Nausea and Vomiting Flashcards
What are the risk factors for post-op nausea and vomiting?
Patient factors: Female Age - declines through adult life Previous PONV or motion sickness Use of opioid analgesics Non-smoker
Surgical factors: Intra-abdominal laparoscopic surgery Intracranial or middle ear surgery Squint surgery Gynaecological surgery esp. ovarian Prolonged operative times Poor post op pain control
Anaesthetic factors: opiate analgesia or spinal analgesia Inhalation agents - NO Prolonged anaesthetic time Intraoperative dehydration or bleeding Overuse of bag and mask ventilation (gastric dilation)
What are the patient risk factors for post-op nausea and vomiting?
Patient factors: Female Age - declines through adult life Previous PONV or motion sickness Use of opioid analgesics Non-smoker
What are the surgical risk factors for post-op nausea and vomiting?
Surgical factors: Intra-abdominal laparoscopic surgery Intracranial or middle ear surgery Squint surgery Gynaecological surgery esp. ovarian Prolonged operative times Poor post op pain control
What are the anaesthetic risk factors for post-op nausea and vomiting?
Anaesthetic factors: opiate analgesia or spinal analgesia Inhalation agents - NO Prolonged anaesthetic time Intraoperative dehydration or bleeding Overuse of bag and mask ventilation (gastric dilation)
What are the areas of the brain involved in vomiting and nausea?
Brainstem:
Vomiting centre - located within the lateral reticular formation of medulla oblongata controls and coordinates movements in vomiting
Chemoreceptor trigger zone - located in the area postrema, located outside the BBB and therefore can respond to stimuli in the circulation
How does womiting happen?
Vomiting centre receives input from chemoreceptor trigger zone, GI tract, vestibular system and higher cortical structures - sight, smell, pain
If the stimuli are sufficient it acts of the diaphragm, stomach and abdominal musculature to initiate vomiting,
What neurotransmitters are involved in vomiting?
Chemoreceptor trigger zone: dopamine, 5HT3 receptors Vestibular apparatus: ACh and Histamine GI tract: dopamine Vomiting centre Histamine and 5HTs
What is important in assessing a patient with PONV
A-E approach
Airway - aspiration of vomit risk
Protection - use of NG tube
What are alternative causes of post-op NV
Anaesthetic/post op drugs
Infection
GI causes (post-opileus, bowel obstruction)
Metabolic causes (hypercalcaemia, uraemia, DKA)
Medication
CNS causes (raised ICP_
Psychiatric (Anxiety)
How is post op NV managed?
Prophylactic
Conservative
Pharmaceutical
What are prophylactic measures for post op NV?
Anaesthetic mesures - reduce opiates, reduce volatile gases, a void spinal anaesthetics
Prophylactic anti-emetics
Dexamethasone at induction of anaesthesia
What are conservative measures for NV?
Adequate fluid hydration
Adequate analgesia
Ensure no obstructive cause
What are pharmaceutical measures
Antiemetics
Multimodal therapy is more effective
Patients with impaired gastric emptying or gastric stasis should be trialed on pro kinetic agent such as metoclopramide (dopamine antagonist), unless bowel obstruction is suspected.

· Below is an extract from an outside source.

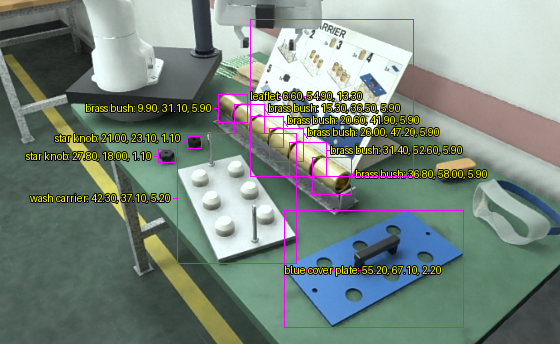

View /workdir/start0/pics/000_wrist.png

Hyoscine (anti-muscarinic) can help reduce secretions and subsequent NV in its with bowel obstruction
Suspected metabolic or biochemical imbalance such as uraemia, electrolyte imbalance, cytotoxic agents should be trialed on metoclopramide (dopamine antagonist)
Opioid induced NV typically responds well to cyclizine (H1Histamine receptor antagonist) or odansetron (5HT3 antagonist)
What type of drug is metoclopramide? Where does it act? What are indications? What are ADRs?
Dopamine receptor antagonist (D2)
Acts ont he postera on the floor of the fourth ventricle (vomiting centre) Increases rate of gastric emptying. Anticholinergic effects and blocks vagal afferent serotonin receptors.
GI causes of nausea/vomiting, migraine and post-operatively (oral,IM, IV)
Extrapyramidal side-effects (avoid in PD), galactorrhea due to prolactin release
What type of drug is odansetron? What is the mechanism of action? Indications? ADRs?
5HT receptor antagonist
Antagonises vagal afferent nerves in GI tract and antagonises receptors on the vomiting centre
High doses in radiation sickness, chemo and post-op enhanced by single dose of corticosteroids.